部活日誌

部活動(ひとり文楽部)の記録など

2012年10月地方公演

2012-10-07 | 文楽
今回の秋巡業は横浜・府中・橋本・立川、と東京・神奈川だけで4回もあるのですねー
こりゃ大変だ、こうしちゃいれらない!

と、まずは横浜に行ってきました。

【昼の部】

 ◆桂川連理柵
   六角堂の段 
   帯屋の段
   道行朧の桂川
  

【夜の部】
 
 ◆二人禿
 
 ◆義経千本桜
   すしやの段

   【配役表】



ん?帯屋?すしや?
最近みたばっかりじゃ・・・
すしやは2月と若手会、帯屋は4月に大阪でやってたですね。

ま、地方公演だしね。多くは求むまい。


などとぶつくさ言っておきながら、実際に公演を観たらこれが思いがけず新鮮で面白いというのが毎度の「魔法」なんですが。

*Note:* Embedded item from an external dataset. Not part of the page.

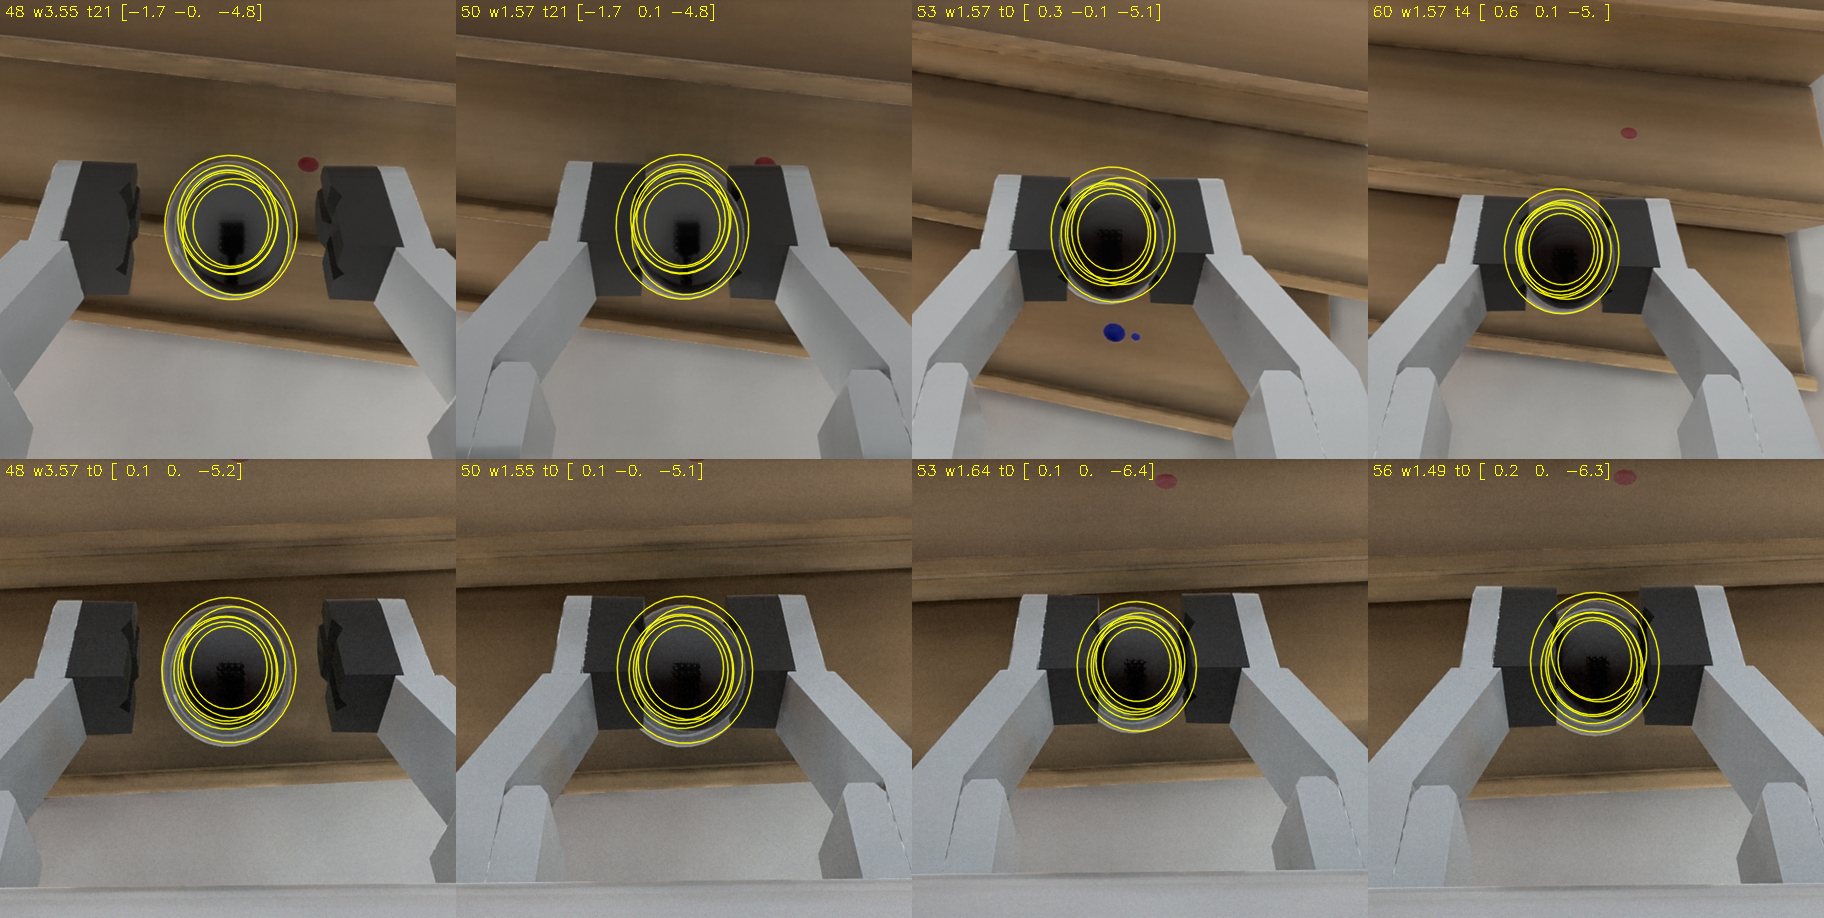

今回も、やはり「魔法」はあった。 あ、舞台以外の紅葉坂でも。でれでれ

帯屋では清十郎さんの長右衛門と勘十郎さんのお半だったのですが、長右衛門が実直な中年男という感じで、なんというか
「いたいけな娘にうっかり手を出したおやじのすけべ心」
という部分が見えなかったのが、いい悪いは別として、私には好ましく思えました。
いやまあ、結果的には孕ませてるわけだから同じことなんだけどね。
ほら、このエロおやじめ!って思ったら最後までのれないのがこのお話じゃないですか。

「しょうがないよね。一瞬の気の迷いで人の一生が左右されることだってあるよ…
仕事はしくじるし、継母はあんなんだし…」

なんて、すっかり長右衛門の肩持ってみたり。

そんな主役級の方々や盤石の床はもとより、私が今回惹かれたのは、勘市さんのおとせ、一輔さんの長吉、そして玉志さんの儀兵衛!
 「笑いは取りに行くものではない。チャリこそ真剣に」
とはよく言ったもので。
いや、別に誰も言ってない。 今テキトーに私が作りましたすみません。

道行は三味線のせいかどうか、しっとり感がもうちっと欲しかった。
掛け合いの三味線でシンがあんなに突っ走っていいものなんでしょうか。
少なくとも、私は置き去りにされました。 弾いてないけど。


「二人禿」は、えーと。
玉勢さん、がんばってー 


そして「すしや」。

このすしやもずいぶんと飛ばしているというかスピーディというか若々しいというか、とんとんと進んでましたよね。
巡業仕様? それとも三味線が煽るから?

とはいっても、玉也さんの弥左衛門ももちろんよかったですし、勘十郎さんの権太も手に入ったもので、舞台上は凝縮されたよさがちゃんとあったですよ。

今回、私は簑一郎さんの婆に思いがけず泣かされたー
婆、いいですねぇ
床の津駒さんの、権太のもどりや父親母親の嘆きに説得力があって、婆の哀しさがひしひしと来たというのもあるかもしれません。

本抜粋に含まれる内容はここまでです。